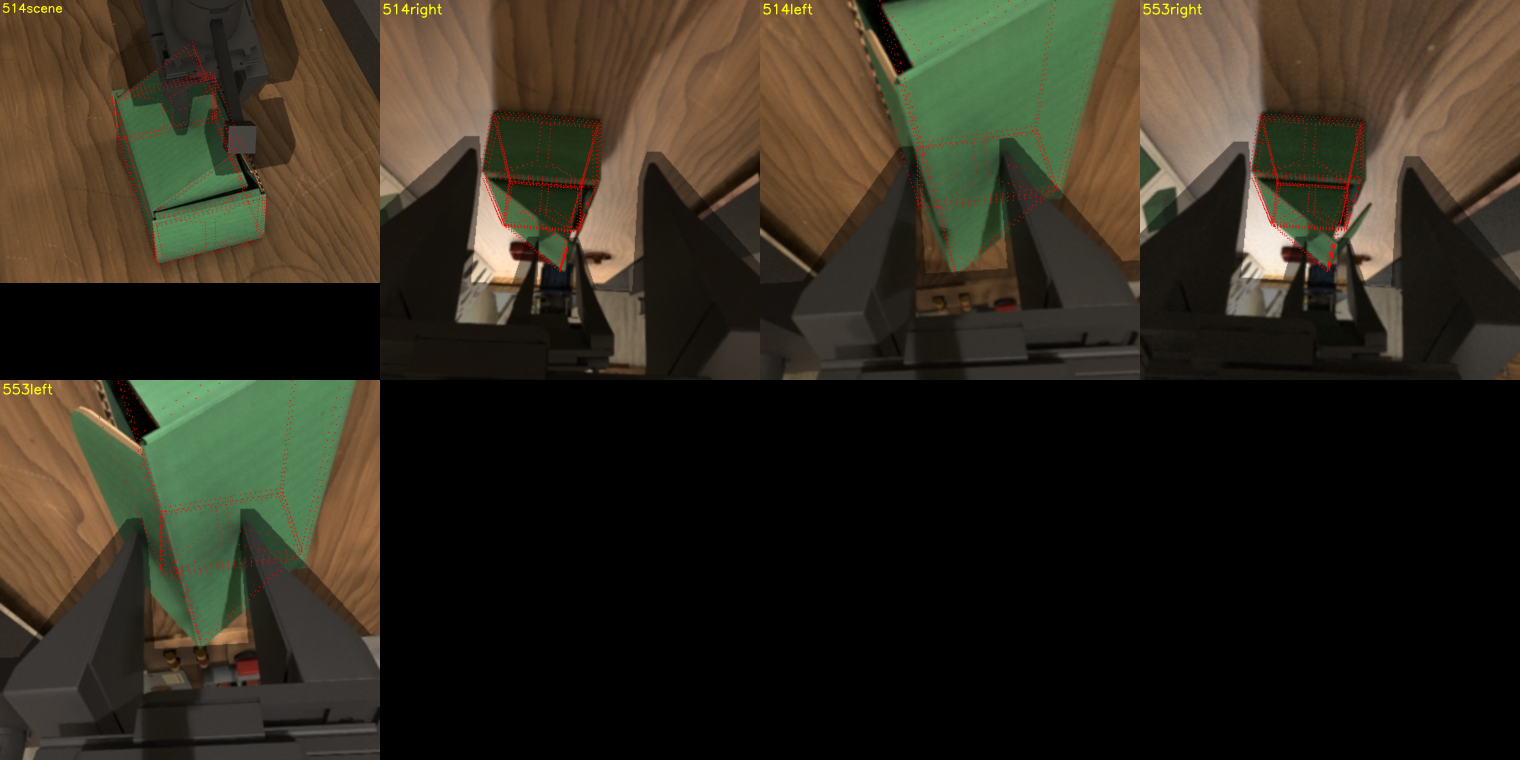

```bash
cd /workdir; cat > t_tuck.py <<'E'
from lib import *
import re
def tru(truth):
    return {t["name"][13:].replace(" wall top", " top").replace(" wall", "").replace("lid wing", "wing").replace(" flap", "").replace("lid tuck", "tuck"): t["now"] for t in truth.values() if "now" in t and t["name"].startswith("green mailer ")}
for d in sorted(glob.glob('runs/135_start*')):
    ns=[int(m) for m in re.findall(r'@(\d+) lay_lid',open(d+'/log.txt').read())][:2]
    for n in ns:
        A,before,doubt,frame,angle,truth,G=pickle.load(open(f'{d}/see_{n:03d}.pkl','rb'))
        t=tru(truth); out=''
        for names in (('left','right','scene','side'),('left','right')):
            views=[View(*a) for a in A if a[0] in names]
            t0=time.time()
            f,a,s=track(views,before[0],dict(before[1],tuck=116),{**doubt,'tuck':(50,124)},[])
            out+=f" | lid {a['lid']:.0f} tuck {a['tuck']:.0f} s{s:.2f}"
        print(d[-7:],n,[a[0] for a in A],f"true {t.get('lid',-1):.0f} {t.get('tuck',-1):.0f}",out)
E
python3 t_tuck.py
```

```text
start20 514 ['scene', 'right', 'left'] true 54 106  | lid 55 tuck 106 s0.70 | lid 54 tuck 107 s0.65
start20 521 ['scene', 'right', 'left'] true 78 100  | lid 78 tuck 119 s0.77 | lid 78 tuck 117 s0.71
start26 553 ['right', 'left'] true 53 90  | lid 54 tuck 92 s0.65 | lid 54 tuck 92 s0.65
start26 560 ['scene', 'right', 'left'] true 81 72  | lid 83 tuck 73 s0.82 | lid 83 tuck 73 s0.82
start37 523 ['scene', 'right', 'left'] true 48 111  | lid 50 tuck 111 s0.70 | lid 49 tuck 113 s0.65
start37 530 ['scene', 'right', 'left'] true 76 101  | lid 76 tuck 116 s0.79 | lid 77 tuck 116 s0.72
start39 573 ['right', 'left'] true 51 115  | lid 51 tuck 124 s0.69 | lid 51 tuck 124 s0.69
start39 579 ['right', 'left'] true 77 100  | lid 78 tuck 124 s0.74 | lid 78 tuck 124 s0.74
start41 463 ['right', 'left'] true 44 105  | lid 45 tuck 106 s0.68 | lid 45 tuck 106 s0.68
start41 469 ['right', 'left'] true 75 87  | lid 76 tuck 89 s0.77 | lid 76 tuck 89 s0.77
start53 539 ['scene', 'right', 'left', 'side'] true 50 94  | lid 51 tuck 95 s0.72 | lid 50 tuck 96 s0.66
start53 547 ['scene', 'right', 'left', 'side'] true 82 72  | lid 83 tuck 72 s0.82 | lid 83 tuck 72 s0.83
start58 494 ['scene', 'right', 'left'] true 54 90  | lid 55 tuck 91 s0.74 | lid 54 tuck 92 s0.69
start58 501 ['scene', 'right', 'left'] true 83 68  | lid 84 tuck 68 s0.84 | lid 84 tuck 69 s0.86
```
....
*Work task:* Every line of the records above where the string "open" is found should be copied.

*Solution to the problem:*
    ns=[int(m) for m in re.findall(r'@(\d+) lay_lid',open(d+'/log.txt').read())][:2]
        A,before,doubt,frame,angle,truth,G=pickle.load(open(f'{d}/see_{n:03d}.pkl','rb'))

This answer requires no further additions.